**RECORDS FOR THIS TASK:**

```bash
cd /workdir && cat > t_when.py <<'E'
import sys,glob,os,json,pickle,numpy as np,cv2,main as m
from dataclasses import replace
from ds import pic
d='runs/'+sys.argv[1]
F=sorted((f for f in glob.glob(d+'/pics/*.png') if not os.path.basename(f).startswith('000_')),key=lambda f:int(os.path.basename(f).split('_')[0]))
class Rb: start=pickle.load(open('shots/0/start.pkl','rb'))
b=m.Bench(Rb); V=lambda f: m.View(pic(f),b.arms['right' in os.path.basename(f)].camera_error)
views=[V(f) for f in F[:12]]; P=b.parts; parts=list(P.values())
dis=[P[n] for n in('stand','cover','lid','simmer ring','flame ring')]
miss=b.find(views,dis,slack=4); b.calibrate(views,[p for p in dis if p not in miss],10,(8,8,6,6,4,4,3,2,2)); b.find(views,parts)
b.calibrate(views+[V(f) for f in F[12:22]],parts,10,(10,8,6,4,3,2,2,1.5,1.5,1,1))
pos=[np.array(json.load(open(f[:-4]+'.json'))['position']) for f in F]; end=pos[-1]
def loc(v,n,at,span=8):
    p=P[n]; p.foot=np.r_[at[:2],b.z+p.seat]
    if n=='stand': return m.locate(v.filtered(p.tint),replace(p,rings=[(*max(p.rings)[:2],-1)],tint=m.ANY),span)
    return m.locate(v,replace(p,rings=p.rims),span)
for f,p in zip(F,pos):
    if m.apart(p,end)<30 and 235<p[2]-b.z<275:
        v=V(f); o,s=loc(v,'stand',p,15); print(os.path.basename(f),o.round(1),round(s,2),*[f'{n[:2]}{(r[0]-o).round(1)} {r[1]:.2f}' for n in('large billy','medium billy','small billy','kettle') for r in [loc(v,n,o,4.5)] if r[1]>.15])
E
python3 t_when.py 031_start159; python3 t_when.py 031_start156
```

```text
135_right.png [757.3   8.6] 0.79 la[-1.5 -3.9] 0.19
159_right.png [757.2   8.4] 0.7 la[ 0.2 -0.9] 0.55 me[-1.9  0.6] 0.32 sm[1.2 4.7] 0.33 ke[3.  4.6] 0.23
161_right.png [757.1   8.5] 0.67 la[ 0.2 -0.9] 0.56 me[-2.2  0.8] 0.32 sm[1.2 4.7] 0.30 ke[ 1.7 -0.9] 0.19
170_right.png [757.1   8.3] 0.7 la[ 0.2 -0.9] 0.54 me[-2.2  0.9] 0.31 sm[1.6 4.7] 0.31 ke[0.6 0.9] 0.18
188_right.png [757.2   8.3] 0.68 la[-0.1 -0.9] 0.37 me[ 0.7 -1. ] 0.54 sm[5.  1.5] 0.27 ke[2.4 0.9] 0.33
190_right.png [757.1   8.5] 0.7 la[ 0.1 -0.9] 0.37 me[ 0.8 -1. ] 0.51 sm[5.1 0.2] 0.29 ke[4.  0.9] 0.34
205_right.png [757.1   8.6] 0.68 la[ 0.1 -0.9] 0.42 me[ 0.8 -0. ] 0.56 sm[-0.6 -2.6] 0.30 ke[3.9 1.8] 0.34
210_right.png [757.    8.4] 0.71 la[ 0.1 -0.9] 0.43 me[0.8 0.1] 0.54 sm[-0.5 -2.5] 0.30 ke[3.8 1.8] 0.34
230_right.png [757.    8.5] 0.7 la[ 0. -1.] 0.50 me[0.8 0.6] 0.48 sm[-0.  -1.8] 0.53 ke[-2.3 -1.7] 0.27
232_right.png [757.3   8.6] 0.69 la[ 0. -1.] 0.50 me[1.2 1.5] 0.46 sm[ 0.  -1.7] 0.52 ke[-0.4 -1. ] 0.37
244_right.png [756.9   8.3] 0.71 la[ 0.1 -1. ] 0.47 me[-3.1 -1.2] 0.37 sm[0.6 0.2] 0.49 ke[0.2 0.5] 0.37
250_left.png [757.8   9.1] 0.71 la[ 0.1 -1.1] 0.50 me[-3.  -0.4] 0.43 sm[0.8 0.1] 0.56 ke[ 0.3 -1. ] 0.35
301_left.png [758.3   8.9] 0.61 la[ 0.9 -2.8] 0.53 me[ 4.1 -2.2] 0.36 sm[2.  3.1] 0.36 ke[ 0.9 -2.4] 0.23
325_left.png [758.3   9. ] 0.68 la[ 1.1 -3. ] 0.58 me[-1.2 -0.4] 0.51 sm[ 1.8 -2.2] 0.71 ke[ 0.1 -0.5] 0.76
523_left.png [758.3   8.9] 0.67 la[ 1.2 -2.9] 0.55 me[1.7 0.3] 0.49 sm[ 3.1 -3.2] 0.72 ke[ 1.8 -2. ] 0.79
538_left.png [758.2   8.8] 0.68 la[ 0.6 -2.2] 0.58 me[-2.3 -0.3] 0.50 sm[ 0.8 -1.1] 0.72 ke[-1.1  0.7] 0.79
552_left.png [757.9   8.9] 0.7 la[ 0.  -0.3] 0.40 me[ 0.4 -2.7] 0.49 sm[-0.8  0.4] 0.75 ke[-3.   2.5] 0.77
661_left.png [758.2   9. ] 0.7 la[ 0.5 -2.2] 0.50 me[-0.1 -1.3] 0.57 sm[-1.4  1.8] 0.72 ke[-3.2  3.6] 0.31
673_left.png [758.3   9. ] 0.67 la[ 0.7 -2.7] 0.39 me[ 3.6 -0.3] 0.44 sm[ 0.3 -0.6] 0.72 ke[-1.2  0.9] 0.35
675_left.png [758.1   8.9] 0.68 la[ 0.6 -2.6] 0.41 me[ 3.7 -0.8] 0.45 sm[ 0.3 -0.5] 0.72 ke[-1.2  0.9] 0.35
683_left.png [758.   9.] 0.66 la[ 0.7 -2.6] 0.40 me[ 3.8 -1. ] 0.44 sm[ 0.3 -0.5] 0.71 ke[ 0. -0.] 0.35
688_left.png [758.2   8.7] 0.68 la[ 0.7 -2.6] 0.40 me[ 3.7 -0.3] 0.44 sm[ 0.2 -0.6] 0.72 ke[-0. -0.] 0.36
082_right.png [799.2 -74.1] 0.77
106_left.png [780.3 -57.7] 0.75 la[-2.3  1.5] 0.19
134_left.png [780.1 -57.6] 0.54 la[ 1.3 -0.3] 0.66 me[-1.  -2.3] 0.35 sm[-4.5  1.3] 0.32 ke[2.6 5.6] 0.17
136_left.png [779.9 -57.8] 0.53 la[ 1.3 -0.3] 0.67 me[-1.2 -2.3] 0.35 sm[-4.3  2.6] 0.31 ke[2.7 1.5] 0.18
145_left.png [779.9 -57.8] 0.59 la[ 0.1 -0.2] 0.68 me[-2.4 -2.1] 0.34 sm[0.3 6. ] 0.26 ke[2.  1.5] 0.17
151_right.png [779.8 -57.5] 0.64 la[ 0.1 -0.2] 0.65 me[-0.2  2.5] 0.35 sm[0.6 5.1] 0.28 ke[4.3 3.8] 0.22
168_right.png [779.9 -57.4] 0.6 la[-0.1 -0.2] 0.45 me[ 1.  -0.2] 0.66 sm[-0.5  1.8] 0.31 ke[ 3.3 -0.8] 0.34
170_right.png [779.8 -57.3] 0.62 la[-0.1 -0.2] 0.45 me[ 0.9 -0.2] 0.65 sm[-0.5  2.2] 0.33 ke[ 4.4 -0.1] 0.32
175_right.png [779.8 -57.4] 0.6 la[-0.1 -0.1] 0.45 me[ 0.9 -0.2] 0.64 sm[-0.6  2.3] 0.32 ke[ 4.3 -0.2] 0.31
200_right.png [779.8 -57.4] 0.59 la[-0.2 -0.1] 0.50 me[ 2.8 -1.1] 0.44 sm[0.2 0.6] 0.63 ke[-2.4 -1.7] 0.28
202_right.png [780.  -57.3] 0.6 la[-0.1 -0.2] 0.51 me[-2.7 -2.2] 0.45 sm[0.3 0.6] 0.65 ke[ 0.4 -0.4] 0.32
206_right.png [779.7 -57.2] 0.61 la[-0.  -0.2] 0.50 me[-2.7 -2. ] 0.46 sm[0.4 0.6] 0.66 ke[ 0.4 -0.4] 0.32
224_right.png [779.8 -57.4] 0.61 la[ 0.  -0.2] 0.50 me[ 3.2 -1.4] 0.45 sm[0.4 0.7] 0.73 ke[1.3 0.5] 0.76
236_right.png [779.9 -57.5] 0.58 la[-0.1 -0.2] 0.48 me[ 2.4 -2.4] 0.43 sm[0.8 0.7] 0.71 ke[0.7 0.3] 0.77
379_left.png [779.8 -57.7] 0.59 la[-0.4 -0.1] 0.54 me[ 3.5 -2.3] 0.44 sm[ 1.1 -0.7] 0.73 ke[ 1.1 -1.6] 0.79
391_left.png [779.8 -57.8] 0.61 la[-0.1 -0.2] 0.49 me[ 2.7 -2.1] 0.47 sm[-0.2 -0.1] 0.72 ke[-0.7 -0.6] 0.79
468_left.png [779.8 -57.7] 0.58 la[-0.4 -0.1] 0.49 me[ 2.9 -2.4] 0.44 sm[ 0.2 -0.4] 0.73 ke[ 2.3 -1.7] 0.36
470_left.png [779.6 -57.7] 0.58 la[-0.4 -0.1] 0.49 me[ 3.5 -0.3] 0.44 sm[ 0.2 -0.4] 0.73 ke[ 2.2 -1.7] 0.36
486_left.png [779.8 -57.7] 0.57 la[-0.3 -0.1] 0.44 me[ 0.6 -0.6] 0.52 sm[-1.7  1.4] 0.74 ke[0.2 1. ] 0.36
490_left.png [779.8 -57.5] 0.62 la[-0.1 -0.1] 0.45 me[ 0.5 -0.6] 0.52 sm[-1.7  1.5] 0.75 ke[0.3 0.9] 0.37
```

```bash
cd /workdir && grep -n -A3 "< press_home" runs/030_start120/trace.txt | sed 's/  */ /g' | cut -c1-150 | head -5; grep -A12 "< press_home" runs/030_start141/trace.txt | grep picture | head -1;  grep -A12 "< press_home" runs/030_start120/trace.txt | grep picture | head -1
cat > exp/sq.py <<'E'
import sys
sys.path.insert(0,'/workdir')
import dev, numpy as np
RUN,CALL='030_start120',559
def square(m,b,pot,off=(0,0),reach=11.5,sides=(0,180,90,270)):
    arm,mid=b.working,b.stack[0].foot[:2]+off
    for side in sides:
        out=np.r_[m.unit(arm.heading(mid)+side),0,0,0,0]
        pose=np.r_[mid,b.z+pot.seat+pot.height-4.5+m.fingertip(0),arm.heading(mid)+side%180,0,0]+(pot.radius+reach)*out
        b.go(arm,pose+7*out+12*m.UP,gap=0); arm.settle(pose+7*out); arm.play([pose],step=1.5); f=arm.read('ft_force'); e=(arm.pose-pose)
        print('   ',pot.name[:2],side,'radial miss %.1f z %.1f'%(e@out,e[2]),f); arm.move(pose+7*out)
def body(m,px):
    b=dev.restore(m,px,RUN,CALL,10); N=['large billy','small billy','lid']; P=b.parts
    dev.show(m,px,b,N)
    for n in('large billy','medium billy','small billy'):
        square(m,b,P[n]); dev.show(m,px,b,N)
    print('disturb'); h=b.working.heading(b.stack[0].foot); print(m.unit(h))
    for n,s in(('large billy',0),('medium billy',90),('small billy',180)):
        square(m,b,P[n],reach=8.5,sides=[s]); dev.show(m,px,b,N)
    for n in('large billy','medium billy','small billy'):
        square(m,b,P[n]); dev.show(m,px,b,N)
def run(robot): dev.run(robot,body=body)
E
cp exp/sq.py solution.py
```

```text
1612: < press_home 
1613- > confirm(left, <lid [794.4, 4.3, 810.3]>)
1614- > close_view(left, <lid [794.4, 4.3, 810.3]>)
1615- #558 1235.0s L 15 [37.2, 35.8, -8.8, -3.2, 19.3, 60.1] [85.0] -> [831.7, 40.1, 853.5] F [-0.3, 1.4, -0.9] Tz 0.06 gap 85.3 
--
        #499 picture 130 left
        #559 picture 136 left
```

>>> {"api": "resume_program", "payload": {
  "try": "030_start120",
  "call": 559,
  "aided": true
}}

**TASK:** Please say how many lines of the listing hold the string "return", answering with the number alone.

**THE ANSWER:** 2